Myth-busting important for women with IBD

IBD

By Mardi Chapman

4 Oct 2017

Myths abound for women with IBD who want to start a family so it is important for gastroenterologists to be proactive and start discussions with their patients early, an expert advises.

Associate Professor Sally Bell, from St Vincent’s Hospital Melbourne, recommends talking to young women with IBD as early as their first or second visit.

“The first priority is to get them well but when you raise discussions about their future plans for a family, patients often say ‘I didn’t think I could get pregnant’.”

Professor Bell said the exception was women who have had a colonic resection and pouch surgery.

“Those patients need special assistance. It’s a mechanical problem – they’ve got adhesions in the pelvis stopping the egg getting into the fallopian tubes – and they often need assisted reproductive technology to get pregnant.”

She said as with the general population, IVF works better in younger women under 40 years.

Professor Bell said the focus for family planning purposes was to first get women into remission, ideally for about six months prior to conception.

All women should be advised it was safe to continue taking their medications, including methotrexate, during pregnancy. Early data on vedolizumab showed it was likely to be safe, she told the limbic in an interview.

There were some questions yet to be answered about ustekinumab in pregnancy as the Th17 pathway inhibitor was involved in implantation and induction of labour.

Strong advice about the benefits of continuing treatment was particularly important for women who were hard to get into remission.

Professor Bell said fecal calprotectin was a non-invasive method of monitoring IBD activity during pregnancy. Any disease flares during pregnancy should be treated aggressively.

“The evidence is that developmental outcomes are very good even in infants exposed to multitudinous drugs.”
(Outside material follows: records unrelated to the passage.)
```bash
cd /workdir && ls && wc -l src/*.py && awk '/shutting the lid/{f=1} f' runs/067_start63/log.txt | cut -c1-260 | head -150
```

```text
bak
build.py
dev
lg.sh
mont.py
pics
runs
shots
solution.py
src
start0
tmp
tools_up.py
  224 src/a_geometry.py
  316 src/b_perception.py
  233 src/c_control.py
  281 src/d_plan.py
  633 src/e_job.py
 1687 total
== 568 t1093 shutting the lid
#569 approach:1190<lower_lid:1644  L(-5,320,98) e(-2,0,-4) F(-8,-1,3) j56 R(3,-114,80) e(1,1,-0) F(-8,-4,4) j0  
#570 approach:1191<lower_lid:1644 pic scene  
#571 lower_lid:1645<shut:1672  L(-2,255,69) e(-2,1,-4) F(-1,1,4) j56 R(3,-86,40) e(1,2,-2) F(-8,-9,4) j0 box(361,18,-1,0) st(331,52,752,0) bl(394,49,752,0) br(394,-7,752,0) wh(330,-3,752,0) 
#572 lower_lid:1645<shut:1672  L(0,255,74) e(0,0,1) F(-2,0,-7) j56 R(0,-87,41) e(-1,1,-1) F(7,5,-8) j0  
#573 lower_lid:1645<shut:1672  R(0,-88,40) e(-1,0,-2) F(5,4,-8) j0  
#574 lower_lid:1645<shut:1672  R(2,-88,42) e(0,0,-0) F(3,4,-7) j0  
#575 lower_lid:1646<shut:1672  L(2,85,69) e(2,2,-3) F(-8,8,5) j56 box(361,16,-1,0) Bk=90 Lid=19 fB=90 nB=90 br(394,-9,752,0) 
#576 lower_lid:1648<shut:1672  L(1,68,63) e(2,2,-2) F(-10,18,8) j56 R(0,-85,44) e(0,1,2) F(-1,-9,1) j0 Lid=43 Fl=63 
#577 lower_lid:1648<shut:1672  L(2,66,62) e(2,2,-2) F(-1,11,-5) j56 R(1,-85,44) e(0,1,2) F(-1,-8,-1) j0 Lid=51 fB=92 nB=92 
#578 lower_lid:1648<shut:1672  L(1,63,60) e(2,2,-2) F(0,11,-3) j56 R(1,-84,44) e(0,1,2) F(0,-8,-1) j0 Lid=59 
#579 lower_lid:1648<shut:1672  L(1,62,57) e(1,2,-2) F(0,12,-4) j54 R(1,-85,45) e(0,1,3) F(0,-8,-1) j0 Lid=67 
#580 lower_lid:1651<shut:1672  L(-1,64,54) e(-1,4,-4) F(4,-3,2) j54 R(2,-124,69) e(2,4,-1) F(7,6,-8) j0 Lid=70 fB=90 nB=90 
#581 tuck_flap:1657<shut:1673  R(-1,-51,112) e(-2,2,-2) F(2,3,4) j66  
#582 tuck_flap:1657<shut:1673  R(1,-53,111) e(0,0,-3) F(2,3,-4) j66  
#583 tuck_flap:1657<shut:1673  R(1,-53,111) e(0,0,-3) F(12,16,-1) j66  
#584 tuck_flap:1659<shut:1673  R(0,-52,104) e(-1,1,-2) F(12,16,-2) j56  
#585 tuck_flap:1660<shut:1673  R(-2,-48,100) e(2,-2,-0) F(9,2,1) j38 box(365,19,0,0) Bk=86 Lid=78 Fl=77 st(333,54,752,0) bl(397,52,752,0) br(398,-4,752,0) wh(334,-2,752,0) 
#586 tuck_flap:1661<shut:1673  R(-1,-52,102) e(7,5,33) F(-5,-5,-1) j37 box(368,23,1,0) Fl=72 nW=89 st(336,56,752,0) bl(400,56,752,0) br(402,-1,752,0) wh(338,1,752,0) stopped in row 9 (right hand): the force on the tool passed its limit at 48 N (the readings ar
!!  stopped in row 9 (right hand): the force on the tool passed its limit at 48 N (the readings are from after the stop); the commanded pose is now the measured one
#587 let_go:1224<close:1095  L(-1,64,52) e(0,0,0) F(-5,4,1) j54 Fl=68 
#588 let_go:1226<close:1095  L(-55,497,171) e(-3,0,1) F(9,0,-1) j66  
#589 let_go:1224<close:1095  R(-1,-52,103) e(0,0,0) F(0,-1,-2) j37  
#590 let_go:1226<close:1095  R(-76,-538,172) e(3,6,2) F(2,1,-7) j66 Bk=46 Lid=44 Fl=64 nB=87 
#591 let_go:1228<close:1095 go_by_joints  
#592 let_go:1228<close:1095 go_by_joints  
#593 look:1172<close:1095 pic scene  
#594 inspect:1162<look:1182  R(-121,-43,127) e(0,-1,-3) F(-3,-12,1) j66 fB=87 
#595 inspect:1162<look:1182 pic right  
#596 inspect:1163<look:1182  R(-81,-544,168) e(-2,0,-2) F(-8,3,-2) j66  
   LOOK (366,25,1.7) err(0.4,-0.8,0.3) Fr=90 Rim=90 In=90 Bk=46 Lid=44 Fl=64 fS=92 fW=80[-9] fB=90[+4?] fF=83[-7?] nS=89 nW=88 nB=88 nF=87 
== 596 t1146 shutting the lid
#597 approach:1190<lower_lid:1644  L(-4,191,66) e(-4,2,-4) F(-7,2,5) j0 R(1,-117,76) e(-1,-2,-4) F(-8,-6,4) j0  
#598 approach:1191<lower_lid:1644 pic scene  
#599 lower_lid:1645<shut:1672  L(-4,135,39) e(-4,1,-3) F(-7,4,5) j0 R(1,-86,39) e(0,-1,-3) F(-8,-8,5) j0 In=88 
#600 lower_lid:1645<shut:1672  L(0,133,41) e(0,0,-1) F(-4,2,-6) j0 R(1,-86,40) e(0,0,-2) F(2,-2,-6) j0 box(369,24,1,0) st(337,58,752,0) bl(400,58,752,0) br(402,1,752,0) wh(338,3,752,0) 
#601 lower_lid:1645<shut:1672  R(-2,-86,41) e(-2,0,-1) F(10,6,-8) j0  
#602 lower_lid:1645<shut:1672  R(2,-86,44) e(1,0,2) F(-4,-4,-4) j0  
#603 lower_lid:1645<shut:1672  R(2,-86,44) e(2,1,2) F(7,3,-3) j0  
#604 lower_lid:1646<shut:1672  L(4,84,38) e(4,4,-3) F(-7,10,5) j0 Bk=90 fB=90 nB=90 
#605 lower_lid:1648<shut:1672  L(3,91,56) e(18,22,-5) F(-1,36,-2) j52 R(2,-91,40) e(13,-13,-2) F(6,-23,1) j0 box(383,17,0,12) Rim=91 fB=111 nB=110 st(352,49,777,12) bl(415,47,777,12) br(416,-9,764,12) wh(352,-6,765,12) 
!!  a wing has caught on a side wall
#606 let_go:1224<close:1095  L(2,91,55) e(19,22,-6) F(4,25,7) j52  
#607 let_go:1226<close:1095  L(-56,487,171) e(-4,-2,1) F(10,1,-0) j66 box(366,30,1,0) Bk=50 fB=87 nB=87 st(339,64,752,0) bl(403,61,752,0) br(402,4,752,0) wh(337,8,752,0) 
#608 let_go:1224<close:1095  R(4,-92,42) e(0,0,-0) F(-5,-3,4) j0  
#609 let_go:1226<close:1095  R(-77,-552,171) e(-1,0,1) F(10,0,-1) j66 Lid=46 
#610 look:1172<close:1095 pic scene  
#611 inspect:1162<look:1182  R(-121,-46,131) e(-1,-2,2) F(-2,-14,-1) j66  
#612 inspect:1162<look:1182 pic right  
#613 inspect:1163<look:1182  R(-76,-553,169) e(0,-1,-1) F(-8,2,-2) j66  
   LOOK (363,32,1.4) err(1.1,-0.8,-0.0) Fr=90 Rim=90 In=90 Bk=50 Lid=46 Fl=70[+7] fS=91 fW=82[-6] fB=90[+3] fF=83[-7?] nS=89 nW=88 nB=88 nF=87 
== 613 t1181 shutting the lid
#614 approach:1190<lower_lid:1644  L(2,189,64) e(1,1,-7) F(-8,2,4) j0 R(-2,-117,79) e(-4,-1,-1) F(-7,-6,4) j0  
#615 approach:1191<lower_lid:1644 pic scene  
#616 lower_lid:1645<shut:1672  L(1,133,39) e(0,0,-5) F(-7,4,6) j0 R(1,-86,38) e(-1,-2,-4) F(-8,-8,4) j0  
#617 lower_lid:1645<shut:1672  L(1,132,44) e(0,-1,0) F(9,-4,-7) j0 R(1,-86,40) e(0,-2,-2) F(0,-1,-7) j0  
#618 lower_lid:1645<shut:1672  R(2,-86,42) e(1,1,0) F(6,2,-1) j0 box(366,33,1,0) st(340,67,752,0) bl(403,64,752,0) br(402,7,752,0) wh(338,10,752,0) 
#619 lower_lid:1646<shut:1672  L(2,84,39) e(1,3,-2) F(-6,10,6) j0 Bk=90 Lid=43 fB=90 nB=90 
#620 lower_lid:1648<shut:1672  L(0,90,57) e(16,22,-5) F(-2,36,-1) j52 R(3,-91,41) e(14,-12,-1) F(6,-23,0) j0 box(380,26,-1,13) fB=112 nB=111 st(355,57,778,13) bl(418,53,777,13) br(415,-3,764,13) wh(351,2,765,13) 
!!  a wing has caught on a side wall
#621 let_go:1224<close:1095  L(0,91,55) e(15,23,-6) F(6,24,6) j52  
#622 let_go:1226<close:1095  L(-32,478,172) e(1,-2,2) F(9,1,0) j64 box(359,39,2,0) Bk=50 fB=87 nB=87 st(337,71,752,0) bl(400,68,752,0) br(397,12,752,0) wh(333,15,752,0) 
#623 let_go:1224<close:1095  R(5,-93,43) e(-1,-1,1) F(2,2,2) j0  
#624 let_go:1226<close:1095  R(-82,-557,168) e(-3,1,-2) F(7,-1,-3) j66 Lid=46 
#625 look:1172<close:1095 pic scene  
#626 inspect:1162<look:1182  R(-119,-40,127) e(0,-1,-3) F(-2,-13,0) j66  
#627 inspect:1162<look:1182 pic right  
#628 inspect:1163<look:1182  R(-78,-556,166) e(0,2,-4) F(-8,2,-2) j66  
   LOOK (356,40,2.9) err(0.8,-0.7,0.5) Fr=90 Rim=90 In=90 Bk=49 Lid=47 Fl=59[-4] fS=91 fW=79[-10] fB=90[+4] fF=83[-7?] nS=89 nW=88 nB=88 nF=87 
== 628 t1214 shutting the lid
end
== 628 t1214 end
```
Associate Professor Bell said it was useful to enlist the support of partners during pregnancy and to include them in at least one antenatal visit.

“Men have a different focus and are more likely to reinforce to the woman that she has to be well.”

She said parents might need some reassurance that the risk of their children also having IBD was quite low at about 6-8%.

“It is often assumed it is autosomal dominant but it is not. IBD is a polygenic disease and genetics contribute only about 15% of the risk.”

Postpartum care

For most women with IBD, advice regarding breastfeeding and maternal nutrition were the same as for other women.

Breastfeeding was important for mothers and their babies and it was safe for women to continue or recommence their IBD medications.

Professor Bell said women who had discontinued IBD treatment during pregnancy should recommence it as soon as possible – even having their first infliximab infusion while still in hospital.

“It reinforces the message that it is safe during breastfeeding and helps ensure it doesn’t get inadvertently deferred,” she said.

There was no need for ongoing vitamin supplementation in women who were normally nourished.

Associate Professor Bell said there was a slightly higher risk of mild childhood infections in infants of mothers taking a thiopurine and an anti-TNF. However the main advice regarding infections was to avoid the use of live vaccines.

“Rotavirus is a mild disease and there is good supportive care here in Australia.”

Professor Bell was addressing the AGW conference held earlier this year on the Gold Coast.